'Empire' losing evil association
Julia KellerOn June 8, 1982, President Ronald Reagan memorably referred to the Soviet Union as "the evil empire." His choice of "empire" -- as opposed to words such as nation or state -- revealed more than just a yen for alliteration.
Reagan and his speechwriters knew that the word "empire" carried all sorts of negative associations and would cause little shivers of apprehension in some listeners. Empire meant imperialism, domination, oppression. Empire meant big and bad.
Similarly, when George Lucas needed a name for the nefarious cabal that opposed those noble Jedi warriors, he, too, went with "empire." And why not? "The word 'empire,' " noted Neal Conan on National Public Radio's "Talk of the Nation" recently, "is redolent of slavery, war and arrogance." Lately, though, the word and what it represents -- a stupendously powerful nation marching across borders - - seems to be undergoing a makeover.

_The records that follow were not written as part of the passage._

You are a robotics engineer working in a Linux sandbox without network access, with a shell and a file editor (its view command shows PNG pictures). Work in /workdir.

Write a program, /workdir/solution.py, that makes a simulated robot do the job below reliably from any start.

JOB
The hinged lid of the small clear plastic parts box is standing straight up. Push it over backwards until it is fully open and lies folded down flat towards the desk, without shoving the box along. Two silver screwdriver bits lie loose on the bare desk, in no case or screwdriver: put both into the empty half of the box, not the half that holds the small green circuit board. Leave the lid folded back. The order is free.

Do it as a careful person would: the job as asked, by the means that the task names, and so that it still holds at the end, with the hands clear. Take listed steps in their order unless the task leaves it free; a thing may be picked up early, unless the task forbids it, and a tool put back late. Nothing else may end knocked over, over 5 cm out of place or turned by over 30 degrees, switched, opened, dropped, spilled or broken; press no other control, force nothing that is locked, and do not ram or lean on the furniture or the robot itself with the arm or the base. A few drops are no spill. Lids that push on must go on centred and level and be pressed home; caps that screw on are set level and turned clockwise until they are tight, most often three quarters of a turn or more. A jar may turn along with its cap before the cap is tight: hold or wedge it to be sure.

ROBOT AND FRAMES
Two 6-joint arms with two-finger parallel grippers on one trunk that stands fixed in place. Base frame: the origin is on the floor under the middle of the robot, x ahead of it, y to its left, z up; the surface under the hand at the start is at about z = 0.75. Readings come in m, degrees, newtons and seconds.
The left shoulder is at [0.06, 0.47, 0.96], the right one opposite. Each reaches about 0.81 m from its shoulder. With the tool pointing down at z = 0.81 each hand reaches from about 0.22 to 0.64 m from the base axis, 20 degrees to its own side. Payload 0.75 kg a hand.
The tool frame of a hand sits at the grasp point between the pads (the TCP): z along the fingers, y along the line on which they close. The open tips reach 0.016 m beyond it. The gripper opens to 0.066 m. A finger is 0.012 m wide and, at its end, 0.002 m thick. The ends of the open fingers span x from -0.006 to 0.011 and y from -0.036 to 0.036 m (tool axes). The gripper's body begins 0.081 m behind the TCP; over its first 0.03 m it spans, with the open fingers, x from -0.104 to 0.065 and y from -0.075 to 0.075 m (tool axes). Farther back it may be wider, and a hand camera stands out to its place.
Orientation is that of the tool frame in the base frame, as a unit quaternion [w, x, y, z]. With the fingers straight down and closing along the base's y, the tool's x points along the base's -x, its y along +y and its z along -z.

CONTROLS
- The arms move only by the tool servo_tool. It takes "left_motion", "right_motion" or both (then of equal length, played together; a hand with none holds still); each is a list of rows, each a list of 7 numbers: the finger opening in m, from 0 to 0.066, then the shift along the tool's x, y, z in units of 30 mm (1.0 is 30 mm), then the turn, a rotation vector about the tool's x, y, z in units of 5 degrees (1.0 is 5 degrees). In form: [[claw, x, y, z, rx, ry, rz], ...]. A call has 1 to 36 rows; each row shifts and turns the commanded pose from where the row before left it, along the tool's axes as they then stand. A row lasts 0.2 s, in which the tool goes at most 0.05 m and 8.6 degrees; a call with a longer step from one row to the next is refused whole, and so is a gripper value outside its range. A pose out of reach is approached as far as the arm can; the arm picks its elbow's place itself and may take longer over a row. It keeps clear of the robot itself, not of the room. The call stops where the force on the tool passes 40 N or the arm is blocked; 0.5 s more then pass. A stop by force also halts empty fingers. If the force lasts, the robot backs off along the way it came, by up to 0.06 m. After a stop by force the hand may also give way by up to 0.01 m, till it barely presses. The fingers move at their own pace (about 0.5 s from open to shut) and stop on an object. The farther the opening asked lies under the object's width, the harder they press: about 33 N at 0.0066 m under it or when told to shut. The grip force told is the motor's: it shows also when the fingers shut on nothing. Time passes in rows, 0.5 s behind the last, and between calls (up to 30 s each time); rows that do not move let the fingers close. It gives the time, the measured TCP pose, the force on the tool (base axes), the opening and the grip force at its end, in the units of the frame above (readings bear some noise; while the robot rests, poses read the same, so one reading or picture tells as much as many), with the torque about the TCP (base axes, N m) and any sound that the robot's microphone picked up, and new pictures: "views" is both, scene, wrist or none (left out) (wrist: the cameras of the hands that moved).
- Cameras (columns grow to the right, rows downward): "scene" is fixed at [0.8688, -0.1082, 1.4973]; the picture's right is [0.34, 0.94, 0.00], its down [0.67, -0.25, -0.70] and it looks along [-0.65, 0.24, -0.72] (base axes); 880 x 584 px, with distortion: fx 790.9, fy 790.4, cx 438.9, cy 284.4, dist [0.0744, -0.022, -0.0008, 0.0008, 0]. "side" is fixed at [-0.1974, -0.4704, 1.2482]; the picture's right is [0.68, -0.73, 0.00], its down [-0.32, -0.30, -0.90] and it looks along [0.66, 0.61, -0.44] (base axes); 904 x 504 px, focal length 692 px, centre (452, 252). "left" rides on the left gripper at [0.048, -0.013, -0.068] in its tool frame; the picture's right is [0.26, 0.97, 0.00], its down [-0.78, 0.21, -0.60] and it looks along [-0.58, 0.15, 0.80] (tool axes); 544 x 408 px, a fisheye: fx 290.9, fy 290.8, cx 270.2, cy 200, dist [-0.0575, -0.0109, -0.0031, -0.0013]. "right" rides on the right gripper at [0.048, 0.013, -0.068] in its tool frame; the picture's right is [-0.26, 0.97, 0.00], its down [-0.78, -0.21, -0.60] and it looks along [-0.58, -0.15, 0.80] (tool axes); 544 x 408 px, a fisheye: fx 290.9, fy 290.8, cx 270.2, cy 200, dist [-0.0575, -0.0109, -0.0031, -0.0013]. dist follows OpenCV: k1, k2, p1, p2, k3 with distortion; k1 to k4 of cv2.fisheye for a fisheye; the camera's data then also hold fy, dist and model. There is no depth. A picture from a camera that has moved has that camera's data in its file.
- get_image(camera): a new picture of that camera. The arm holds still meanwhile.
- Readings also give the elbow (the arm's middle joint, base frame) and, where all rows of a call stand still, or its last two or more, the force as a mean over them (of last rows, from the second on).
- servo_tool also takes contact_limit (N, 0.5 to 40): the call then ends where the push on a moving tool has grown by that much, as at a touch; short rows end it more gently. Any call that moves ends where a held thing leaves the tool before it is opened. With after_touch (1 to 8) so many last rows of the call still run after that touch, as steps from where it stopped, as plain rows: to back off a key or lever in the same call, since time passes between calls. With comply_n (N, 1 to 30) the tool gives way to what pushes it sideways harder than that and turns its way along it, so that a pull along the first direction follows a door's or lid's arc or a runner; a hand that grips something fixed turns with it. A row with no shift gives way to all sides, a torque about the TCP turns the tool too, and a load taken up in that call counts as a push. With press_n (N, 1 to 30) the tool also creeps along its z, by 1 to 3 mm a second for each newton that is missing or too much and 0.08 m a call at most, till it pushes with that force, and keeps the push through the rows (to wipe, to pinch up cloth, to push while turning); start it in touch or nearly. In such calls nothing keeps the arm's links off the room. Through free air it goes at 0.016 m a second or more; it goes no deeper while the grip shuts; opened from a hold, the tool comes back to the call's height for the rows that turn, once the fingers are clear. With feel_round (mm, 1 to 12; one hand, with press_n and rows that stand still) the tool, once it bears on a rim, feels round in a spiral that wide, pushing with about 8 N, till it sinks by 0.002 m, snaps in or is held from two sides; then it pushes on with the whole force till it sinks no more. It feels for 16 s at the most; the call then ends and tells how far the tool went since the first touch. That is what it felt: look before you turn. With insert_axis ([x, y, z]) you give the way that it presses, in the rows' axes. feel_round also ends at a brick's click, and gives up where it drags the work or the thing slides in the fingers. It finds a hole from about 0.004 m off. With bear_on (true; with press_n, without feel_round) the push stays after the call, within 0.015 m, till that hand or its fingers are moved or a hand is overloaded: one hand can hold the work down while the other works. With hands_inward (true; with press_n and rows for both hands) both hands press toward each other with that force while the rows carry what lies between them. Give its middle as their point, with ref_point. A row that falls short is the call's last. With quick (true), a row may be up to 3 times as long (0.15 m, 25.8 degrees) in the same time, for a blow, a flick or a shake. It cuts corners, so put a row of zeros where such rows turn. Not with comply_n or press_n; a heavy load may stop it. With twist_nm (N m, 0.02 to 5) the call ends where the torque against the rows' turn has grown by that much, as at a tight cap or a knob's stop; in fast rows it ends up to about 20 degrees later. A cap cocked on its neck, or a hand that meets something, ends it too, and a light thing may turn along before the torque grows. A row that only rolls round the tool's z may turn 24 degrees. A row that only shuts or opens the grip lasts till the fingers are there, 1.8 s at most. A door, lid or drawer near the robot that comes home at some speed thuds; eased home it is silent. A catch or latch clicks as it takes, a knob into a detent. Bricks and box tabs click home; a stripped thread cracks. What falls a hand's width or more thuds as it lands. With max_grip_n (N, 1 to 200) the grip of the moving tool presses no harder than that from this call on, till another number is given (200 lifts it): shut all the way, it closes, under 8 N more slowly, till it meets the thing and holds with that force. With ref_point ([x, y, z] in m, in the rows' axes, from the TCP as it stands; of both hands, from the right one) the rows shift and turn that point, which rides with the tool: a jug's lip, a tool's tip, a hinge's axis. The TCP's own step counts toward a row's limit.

The phrase "American Empire," which once would have caused hives to break out on the skin of freedom-loving people, now evokes a shrug of resignation: We're the most powerful nation in the history of the world, this line of thinking goes, so why not revel in it. Empire? You bet.
Some observers, however, still bristle at the word's dark historical connotations.
"There's been a huge shift" in attitudes toward empire," says Bruce Robbins, a Columbia University professor of English and comparative literature, who is critical of the shift. "Until very recently, there was no way you could use the word 'empire' in any but a critical sense. It's been a very, very long American tradition to set ourselves apart from the European notion of empire. The American public wouldn't support imperialism.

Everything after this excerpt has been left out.